Onrealistische veronderstelling 
De verwachting van het ministerie is dat private partijen bereid zullen zijn om tot vijftig procent te financieren. Die veronderstelling is echter onrealistisch, zo blijkt uit de recente analyse van het Planbureau voor de Leefomgeving (PBL) in april 2025. Hierin wordt expliciet gesteld, dat de voorgestelde bescherming van het private minderheidsbelang ontoereikend is om risico’s voor private investeerders afdoende te beheersen. 

Publieke sector blijft grotendeels verantwoordelijk voor financiering 
Zonder betere bescherming van het private belang en met een onrealistisch beeld van de investeringsbereidheid blijft de publieke sector grotendeels verantwoordelijk voor de financiering. De huidige instrumenten die de minister noemt, zoals de Nationale Deelneming Warmte en het Waarborgfonds Warmte, zijn daarvoor onvoldoende. De beschikbare middelen uit het Klimaatfonds zijn bovendien beperkt, onder voorbehoud en slechts beschikbaar tot 2030. 

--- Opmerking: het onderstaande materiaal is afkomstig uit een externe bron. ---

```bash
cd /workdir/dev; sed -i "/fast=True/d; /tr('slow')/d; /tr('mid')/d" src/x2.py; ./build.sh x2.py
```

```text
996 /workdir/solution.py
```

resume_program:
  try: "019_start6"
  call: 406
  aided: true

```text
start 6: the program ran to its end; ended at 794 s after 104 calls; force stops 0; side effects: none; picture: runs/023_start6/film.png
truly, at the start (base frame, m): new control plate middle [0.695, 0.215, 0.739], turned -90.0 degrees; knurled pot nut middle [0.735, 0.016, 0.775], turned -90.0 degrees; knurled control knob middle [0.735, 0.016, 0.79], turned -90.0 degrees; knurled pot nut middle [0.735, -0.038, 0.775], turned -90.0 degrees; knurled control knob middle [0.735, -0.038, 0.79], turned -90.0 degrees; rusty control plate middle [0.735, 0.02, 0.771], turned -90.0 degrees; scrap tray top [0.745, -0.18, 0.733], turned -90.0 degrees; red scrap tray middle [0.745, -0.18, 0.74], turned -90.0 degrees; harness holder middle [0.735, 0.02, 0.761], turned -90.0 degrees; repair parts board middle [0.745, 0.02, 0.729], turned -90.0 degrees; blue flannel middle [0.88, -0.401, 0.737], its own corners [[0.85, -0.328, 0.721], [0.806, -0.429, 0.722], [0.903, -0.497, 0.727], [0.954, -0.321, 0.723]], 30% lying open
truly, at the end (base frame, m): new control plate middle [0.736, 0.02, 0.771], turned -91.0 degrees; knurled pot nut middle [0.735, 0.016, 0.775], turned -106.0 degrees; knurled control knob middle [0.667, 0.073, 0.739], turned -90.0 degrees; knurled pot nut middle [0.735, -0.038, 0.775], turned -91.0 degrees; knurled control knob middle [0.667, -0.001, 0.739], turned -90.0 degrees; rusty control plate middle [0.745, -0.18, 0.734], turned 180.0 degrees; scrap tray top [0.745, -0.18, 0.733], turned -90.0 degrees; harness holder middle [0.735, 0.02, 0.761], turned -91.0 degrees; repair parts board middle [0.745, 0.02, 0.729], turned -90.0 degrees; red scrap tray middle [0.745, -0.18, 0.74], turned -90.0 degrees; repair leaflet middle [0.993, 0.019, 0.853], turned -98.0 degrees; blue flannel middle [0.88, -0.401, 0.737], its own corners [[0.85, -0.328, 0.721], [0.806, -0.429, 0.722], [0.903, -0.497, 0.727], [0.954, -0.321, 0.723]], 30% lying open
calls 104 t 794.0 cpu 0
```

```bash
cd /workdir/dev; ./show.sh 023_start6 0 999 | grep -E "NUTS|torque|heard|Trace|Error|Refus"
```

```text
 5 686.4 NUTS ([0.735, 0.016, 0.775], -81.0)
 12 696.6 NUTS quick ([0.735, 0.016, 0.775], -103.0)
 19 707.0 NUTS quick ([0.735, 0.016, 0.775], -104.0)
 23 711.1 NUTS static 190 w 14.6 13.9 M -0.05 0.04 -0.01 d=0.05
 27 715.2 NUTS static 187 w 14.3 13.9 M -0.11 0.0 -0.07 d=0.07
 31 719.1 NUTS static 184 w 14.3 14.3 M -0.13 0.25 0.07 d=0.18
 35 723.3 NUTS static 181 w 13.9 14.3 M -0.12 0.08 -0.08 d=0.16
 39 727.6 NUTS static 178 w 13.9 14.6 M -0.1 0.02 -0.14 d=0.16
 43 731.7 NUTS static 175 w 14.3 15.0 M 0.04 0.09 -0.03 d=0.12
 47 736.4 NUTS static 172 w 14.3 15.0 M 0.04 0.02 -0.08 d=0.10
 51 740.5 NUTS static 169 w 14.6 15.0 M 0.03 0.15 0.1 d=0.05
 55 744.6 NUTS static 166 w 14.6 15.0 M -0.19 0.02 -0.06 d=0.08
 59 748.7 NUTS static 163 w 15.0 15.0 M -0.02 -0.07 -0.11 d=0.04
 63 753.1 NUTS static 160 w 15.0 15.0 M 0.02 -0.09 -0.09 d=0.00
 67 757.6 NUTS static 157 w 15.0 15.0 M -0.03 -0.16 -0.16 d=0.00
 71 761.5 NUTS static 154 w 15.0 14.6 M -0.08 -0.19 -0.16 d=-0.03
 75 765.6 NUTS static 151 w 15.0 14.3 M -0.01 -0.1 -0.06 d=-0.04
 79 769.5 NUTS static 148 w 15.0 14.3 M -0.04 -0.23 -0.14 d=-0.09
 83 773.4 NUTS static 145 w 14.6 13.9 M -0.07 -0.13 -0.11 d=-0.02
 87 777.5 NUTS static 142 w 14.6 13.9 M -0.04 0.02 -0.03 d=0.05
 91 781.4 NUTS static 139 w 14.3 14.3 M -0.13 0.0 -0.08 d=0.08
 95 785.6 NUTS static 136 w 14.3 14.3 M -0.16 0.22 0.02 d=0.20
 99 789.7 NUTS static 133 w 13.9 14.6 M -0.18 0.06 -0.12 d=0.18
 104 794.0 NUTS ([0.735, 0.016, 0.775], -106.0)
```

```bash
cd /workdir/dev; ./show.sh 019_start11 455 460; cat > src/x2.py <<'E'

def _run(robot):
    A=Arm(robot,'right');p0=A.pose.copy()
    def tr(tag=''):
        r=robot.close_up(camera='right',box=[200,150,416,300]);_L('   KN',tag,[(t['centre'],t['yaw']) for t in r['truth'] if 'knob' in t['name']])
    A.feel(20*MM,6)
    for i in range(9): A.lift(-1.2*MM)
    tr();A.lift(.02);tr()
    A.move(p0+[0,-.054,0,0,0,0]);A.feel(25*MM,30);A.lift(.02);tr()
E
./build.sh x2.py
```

Energie-Nederland bepleit realisme en duidelijkheid 
Energie-Nederland pleit daarom voor realisme en duidelijkheid: er moet helder zicht komen op de totale publieke financieringsbehoefte. Daarbij kan niet worden uitgegaan van vijftig procent private cofinanciering. Alleen als dit financiële fundament op orde is, kan de warmtetransitie daadwerkelijk van de grond komen.